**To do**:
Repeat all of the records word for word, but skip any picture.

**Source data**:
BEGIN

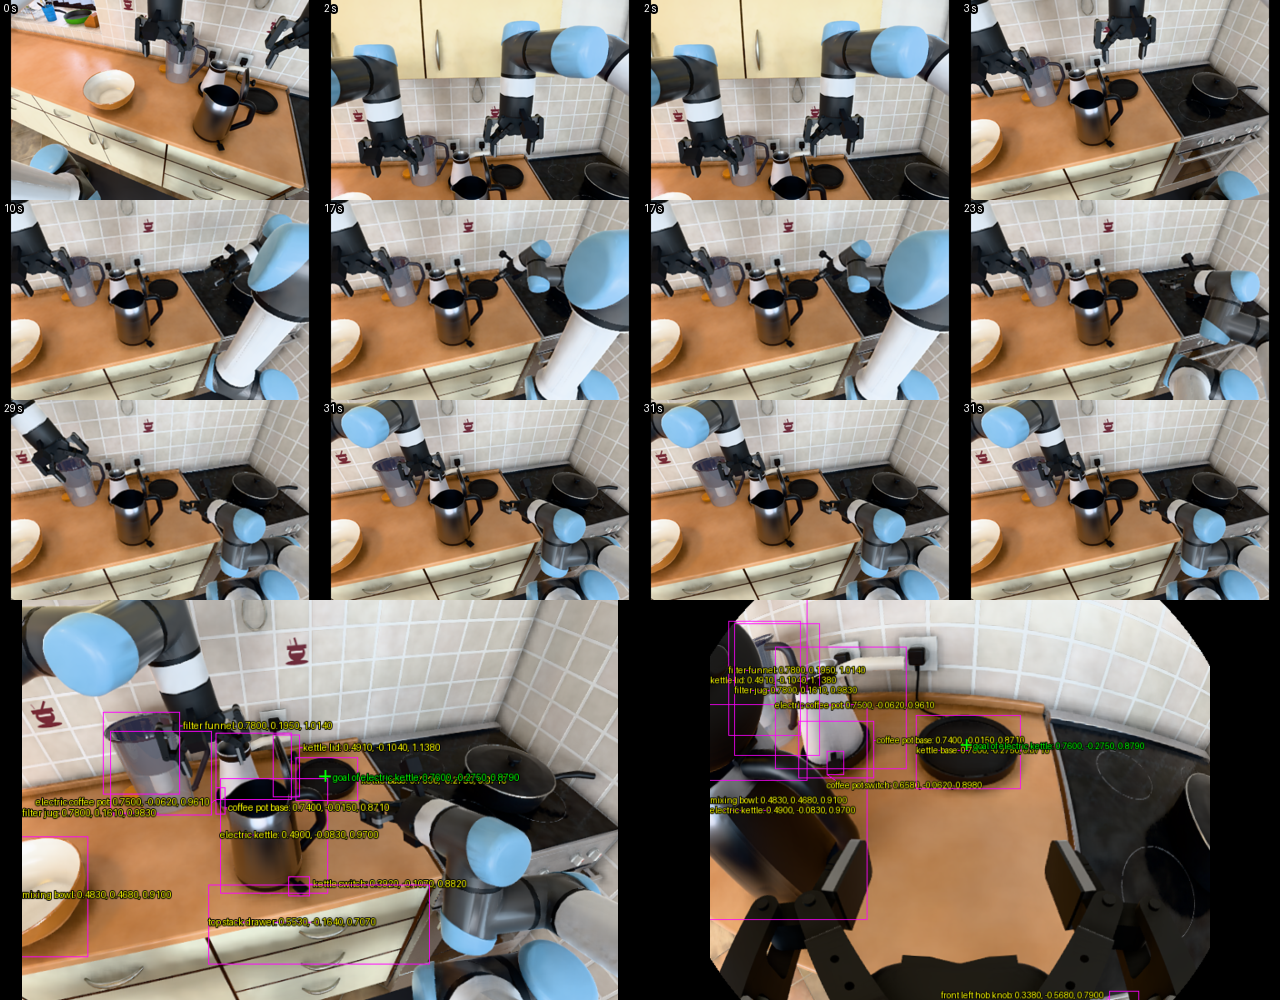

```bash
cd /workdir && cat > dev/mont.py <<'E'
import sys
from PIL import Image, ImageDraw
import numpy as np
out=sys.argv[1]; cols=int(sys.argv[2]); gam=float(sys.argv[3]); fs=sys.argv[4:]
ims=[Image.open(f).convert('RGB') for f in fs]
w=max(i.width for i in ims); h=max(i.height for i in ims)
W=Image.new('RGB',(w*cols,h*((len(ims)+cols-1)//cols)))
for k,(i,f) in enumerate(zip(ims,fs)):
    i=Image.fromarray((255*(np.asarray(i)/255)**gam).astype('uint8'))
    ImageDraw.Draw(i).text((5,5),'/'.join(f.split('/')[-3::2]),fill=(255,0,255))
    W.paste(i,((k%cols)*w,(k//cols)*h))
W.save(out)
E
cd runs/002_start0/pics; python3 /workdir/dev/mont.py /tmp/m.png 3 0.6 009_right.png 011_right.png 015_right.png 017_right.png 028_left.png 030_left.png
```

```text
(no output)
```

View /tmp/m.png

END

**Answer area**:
```bash
cd /workdir && cat > dev/mont.py <<'E'
import sys
from PIL import Image, ImageDraw
import numpy as np
out=sys.argv[1]; cols=int(sys.argv[2]); gam=float(sys.argv[3]); fs=sys.argv[4:]
ims=[Image.open(f).convert('RGB') for f in fs]
w=max(i.width for i in ims); h=max(i.height for i in ims)
W=Image.new('RGB',(w*cols,h*((len(ims)+cols-1)//cols)))
for k,(i,f) in enumerate(zip(ims,fs)):
    i=Image.fromarray((255*(np.asarray(i)/255)**gam).astype('uint8'))
    ImageDraw.Draw(i).text((5,5),'/'.join(f.split('/')[-3::2]),fill=(255,0,255))
    W.paste(i,((k%cols)*w,(k//cols)*h))
W.save(out)
E
cd runs/002_start0/pics; python3 /workdir/dev/mont.py /tmp/m.png 3 0.6 009_right.png 011_right.png 015_right.png 017_right.png 028_left.png 030_left.png
```

```text
(no output)
```

View /tmp/m.png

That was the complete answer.